Mary, Jesus, Goldfinches, and Guns
In late medieval Europe, portraits of Mary and Jesus were often graced by a tiny, winged visitor: a European goldfinch.
Why? Art historians say that because this particular bird is often found eating thistle seeds and gathering thistle down, the goldfinch's appearance in these paintings is a reference to the crown of thorns (or the crown of thistles) that was placed on Jesus’ head during his Passion. According to legend, when Jesus was carrying his cross up Calvary, a goldfinch fluttered above his head and mercifully plucked a thistle from his brow. In doing so, the bird's face was stained red with a drop of Jesus’ blood – and that flash of red, surrounded by those wings of gold, can still be seen today.
I wonder, however, if those artists who added goldfinches to their paintings also knew that the birds’ nests are entirely female-built – or that they build them within only a week's time, taking after “Our Mother who art in Heaven.” For seven days they weave together tiny palaces of moss, lichen, and thistle down, and then miraculously bind them all to tree branches using spider silk. What's more, they engineer each nest to be deep enough to prevent the loss of their eggs, and later to grow baby birds in even the most windy, stormy weather.
Every time I see a goldfinch with Jesus and Mary, my mind wanders to such things. I imagine the painter saying, "Look, see how Mary made such a good nest for her little boy. He felt so loved and so safe in that palace of moss and lichen, that nest of tenderness and care, that he could grow into the courage he’d need to face a world full of thorns. And there he learned, too, that sometimes the most apparently fragile things – a spider’s silken thread, or a ray of hope on a difficult day – are often the very things that bond us together most strongly, that help us endure, that hold us fast when the storms come along."
And if Jesus learned these things from Mary, we can learn from both of them – and from the beautiful, unassuming, compassionate golden bird that can lift our spirits whenever we see it. She darts and weaves. She builds strong palaces out of fragile things. And she’s unafraid to come close enough to pluck away a painful thistle, close enough to be baptized with a single drop of blood.
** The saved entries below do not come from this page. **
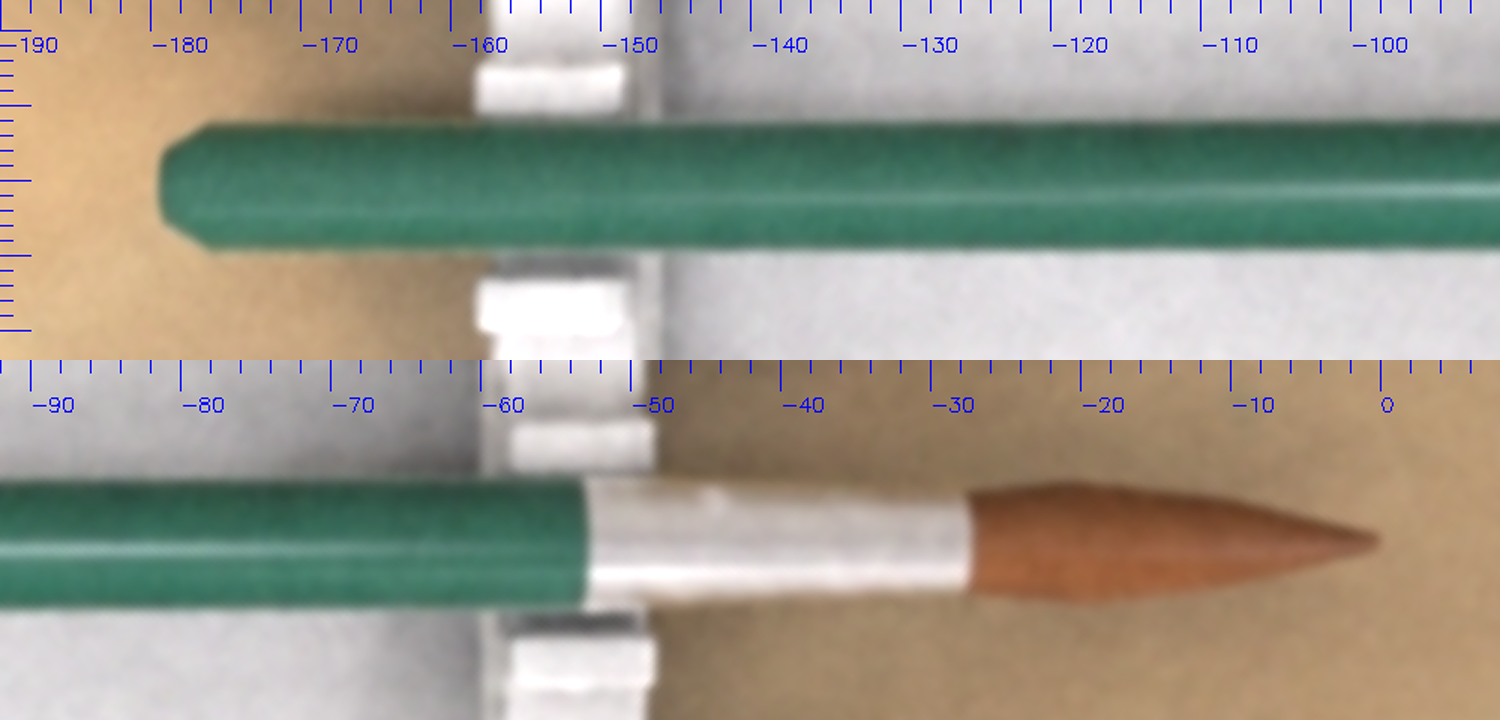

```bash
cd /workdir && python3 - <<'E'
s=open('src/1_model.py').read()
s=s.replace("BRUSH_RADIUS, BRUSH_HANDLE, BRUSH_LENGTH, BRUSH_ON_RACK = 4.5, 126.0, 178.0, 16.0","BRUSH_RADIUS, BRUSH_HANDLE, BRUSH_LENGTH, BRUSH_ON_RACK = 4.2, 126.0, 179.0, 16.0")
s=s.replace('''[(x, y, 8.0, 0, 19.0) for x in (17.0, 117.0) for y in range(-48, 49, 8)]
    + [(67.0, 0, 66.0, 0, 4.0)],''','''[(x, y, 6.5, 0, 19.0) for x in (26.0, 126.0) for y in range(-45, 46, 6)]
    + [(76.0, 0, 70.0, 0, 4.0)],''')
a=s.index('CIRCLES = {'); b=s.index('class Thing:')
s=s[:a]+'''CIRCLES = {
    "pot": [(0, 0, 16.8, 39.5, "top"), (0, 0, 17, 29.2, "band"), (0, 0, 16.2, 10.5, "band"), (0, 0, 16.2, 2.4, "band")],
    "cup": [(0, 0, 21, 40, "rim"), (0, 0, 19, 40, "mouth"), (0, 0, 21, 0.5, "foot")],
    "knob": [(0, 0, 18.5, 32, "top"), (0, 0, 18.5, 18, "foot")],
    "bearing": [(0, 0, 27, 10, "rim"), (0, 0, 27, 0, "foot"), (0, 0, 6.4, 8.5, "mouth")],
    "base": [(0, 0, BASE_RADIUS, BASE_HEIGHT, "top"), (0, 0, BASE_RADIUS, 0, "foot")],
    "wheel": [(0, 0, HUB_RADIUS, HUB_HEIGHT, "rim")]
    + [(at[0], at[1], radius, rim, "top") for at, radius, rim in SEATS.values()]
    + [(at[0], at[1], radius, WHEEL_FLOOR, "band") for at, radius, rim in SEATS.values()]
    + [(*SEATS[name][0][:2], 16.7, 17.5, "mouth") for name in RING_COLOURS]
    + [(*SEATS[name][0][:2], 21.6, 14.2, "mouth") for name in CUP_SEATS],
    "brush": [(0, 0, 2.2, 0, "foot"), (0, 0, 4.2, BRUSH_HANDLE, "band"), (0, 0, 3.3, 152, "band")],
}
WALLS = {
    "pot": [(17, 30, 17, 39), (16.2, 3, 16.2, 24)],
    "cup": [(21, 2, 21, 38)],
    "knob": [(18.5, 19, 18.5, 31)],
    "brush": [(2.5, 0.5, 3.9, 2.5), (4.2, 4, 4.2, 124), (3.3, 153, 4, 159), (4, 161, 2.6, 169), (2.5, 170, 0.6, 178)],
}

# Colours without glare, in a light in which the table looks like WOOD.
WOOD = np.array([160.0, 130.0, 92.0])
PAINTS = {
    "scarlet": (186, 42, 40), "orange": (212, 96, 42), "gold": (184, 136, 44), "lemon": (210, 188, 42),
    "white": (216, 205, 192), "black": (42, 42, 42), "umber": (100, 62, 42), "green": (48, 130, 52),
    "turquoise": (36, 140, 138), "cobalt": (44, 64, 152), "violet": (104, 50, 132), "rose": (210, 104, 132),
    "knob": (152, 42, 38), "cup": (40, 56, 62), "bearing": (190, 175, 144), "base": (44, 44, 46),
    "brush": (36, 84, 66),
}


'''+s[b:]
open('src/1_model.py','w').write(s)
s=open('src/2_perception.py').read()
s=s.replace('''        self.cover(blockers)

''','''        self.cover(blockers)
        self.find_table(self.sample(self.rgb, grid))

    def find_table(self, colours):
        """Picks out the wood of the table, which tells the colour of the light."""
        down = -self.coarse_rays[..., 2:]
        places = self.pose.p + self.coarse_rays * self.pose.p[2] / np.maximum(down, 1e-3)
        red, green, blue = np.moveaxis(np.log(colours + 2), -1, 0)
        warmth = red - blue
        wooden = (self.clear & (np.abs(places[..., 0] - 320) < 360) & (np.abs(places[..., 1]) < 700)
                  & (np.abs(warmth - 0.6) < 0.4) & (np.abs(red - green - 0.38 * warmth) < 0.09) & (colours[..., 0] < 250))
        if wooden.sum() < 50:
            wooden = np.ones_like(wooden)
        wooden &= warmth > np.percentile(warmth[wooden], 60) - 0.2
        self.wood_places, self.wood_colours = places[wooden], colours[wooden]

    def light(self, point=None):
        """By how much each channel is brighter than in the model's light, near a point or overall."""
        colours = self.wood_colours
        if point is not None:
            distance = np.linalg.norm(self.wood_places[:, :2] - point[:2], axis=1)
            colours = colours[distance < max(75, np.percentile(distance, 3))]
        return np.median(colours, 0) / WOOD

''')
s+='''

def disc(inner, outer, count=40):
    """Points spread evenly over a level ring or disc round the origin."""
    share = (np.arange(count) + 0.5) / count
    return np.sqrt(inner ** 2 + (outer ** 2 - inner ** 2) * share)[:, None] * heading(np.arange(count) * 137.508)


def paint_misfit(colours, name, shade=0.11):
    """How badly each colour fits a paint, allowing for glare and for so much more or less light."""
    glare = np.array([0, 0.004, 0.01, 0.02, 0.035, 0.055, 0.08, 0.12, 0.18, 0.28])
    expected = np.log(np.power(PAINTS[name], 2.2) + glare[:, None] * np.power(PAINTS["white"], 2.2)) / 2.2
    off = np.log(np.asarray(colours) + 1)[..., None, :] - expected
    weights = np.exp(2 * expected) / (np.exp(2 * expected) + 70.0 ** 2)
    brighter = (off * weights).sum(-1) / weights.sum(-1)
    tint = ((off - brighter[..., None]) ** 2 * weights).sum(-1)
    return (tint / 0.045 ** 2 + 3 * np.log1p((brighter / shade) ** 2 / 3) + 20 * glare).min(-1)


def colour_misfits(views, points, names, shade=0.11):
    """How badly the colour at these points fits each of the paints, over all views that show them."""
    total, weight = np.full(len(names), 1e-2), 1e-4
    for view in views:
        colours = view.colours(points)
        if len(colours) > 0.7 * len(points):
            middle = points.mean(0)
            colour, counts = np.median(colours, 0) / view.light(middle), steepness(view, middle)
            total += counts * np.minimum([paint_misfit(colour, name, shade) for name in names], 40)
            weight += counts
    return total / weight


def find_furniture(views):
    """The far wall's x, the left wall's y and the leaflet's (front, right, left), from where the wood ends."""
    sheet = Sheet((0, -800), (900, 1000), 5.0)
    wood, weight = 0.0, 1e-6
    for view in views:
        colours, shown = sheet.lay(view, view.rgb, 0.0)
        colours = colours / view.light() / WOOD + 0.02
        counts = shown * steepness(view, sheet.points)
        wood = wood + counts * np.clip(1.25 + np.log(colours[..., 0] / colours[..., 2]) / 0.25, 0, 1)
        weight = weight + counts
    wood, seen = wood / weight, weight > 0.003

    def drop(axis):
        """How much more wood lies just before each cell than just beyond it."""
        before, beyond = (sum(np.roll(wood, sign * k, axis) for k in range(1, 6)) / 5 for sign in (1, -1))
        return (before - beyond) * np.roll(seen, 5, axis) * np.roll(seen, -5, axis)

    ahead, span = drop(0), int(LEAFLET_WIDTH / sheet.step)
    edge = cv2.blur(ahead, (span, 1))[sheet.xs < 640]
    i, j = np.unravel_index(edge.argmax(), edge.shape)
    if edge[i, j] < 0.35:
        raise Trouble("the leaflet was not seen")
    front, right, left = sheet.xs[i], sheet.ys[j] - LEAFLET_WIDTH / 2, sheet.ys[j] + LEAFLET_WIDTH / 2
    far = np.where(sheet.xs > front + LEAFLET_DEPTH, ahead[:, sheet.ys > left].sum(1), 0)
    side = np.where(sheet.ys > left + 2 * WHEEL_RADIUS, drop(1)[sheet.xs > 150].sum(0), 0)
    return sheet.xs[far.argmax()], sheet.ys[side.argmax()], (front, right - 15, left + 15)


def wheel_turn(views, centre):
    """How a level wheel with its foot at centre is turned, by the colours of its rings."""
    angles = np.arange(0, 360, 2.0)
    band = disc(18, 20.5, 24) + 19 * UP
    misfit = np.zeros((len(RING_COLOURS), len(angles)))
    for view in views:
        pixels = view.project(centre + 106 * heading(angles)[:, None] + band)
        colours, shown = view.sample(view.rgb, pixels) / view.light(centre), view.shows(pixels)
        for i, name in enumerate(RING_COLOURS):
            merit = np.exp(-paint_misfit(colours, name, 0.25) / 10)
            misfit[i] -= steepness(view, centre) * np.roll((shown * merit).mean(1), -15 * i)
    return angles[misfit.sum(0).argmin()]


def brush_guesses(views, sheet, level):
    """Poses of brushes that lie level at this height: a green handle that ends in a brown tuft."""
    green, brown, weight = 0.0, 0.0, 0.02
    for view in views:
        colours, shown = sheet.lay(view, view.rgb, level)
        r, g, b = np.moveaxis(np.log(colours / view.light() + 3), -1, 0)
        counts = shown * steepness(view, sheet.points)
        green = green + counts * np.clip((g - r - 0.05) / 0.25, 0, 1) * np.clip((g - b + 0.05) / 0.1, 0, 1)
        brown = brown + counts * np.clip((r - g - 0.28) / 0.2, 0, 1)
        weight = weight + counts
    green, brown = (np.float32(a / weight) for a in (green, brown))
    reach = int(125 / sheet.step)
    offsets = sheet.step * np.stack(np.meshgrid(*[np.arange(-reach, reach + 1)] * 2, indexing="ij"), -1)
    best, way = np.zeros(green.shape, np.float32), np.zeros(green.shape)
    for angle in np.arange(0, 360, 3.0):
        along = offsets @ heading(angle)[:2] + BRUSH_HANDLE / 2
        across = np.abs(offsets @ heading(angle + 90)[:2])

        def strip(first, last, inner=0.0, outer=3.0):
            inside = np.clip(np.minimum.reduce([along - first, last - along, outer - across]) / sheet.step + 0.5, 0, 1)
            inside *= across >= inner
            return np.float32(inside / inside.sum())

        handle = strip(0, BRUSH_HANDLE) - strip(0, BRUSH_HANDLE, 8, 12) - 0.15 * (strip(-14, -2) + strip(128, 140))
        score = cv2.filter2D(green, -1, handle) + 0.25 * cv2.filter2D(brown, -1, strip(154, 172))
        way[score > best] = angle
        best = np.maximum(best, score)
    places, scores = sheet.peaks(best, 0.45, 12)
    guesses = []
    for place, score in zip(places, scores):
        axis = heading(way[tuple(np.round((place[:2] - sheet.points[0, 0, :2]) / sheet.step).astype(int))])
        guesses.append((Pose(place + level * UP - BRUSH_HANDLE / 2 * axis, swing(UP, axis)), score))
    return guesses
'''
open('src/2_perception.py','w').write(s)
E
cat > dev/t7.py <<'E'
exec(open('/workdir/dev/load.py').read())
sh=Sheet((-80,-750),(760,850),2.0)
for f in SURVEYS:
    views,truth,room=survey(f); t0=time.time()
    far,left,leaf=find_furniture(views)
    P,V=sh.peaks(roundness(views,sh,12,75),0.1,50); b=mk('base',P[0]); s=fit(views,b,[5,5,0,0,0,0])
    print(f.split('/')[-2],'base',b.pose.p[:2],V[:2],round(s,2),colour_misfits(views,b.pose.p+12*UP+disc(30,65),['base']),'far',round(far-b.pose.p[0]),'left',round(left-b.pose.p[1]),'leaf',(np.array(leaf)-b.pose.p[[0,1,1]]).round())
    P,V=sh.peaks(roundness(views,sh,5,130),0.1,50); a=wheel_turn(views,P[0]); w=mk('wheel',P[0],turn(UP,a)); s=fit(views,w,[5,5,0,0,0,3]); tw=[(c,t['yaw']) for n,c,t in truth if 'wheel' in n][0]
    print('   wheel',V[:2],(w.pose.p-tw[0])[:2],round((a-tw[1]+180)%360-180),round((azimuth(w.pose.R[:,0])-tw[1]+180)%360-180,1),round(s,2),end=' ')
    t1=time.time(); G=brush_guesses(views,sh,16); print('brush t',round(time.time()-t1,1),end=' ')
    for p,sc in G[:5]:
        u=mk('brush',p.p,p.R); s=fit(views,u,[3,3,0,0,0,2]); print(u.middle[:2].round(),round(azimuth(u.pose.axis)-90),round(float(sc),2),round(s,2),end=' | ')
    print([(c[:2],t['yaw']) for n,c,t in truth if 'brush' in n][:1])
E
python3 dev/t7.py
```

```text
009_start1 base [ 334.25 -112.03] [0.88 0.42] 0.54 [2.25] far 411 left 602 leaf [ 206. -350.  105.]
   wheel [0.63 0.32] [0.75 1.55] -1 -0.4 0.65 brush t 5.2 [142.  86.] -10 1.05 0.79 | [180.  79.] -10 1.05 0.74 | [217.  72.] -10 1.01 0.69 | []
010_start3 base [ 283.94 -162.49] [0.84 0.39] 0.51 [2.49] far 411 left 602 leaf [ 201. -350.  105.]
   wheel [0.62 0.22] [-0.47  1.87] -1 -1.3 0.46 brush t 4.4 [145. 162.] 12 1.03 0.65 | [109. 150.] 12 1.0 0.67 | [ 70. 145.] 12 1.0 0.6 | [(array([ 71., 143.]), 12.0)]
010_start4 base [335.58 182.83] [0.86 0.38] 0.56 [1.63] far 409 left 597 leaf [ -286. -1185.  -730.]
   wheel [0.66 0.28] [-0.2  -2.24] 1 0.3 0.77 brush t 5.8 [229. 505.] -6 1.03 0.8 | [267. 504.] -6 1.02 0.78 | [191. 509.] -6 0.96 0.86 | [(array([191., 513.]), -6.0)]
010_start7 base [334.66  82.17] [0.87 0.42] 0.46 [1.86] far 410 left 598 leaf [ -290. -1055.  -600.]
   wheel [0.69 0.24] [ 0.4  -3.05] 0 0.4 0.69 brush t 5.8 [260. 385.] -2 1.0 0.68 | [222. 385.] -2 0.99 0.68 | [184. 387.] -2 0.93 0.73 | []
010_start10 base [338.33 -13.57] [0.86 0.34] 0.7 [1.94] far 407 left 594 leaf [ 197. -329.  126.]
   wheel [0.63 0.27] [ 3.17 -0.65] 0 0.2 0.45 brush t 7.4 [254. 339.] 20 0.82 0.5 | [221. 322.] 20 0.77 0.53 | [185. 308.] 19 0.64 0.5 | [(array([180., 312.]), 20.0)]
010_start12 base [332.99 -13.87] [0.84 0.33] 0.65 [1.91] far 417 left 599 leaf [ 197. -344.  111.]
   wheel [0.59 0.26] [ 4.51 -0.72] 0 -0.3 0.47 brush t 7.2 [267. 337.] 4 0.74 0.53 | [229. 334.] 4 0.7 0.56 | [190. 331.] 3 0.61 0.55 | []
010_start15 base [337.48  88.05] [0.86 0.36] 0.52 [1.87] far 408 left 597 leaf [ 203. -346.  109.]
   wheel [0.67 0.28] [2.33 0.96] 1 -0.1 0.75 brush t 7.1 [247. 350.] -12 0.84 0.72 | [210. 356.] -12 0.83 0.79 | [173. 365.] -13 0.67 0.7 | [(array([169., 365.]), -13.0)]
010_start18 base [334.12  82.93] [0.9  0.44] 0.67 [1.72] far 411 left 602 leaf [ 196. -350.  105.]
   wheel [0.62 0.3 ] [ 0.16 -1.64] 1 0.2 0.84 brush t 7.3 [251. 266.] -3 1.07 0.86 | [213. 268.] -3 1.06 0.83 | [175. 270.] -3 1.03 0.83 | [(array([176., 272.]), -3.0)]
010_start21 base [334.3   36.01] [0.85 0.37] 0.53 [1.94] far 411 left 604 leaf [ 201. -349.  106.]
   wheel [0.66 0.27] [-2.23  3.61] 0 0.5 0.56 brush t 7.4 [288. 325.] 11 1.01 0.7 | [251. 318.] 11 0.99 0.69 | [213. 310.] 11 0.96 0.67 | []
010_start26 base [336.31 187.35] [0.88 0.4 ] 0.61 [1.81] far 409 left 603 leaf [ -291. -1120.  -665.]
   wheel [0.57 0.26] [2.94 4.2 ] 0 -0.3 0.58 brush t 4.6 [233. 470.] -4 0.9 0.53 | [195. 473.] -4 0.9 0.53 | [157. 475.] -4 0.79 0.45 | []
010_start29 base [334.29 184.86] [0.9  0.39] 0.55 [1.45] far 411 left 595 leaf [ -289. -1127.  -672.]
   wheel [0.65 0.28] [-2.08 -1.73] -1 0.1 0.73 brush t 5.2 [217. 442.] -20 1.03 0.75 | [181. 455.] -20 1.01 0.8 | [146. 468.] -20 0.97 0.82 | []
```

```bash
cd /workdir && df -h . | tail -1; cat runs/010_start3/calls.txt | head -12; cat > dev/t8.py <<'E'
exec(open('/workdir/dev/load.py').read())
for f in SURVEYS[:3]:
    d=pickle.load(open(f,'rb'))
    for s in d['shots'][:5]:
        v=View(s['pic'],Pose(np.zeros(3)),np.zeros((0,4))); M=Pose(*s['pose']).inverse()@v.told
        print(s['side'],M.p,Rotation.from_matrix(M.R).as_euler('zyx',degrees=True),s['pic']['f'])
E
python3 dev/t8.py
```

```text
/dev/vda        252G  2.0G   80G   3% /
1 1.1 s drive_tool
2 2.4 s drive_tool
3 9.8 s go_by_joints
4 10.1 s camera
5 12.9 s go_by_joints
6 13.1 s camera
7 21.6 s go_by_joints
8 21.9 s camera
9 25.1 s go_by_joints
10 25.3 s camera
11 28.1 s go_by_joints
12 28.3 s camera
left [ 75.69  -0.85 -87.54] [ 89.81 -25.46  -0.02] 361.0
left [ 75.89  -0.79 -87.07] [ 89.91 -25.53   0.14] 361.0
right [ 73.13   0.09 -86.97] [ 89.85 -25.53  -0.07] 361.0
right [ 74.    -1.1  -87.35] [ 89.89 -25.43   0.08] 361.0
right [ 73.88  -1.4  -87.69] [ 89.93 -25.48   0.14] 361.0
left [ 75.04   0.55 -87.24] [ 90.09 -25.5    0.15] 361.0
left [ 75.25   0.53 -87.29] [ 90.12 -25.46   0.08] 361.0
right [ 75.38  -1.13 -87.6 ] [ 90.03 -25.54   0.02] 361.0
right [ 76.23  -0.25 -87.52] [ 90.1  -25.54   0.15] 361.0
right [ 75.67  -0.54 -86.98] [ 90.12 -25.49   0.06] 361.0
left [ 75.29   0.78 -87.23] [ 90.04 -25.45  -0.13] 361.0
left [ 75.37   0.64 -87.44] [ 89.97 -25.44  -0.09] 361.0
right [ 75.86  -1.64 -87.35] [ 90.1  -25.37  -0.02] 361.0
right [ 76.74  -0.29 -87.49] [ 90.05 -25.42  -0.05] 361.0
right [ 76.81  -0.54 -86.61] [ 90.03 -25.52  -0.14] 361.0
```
It’s been almost two weeks since the school shooting in Parkland, Florida, and everyone in the media keeps saying, "This one feels different." As they so often have in American history, young people are taking the lead: they've been close enough to violence and death to be touched by drops of blood, and they are bold enough to insist on the strength of spider silk, the bonds of hope that draw us together and keep us safe. Now's the time when the media cycle begins to move on - and so now's the time for the rest of us to step up and follow these teenaged goldfinches in their courage, their conviction, and their vision that this school shooting will be the last one in our lifetimes.
Oh, to live with even a touch of that brave goldfinch beauty. To fly close to the heart of life, flashing gold and red in the late evening sun.
Thanks be to God for such a strong, loving, soaring, winged witness of goodness and grace!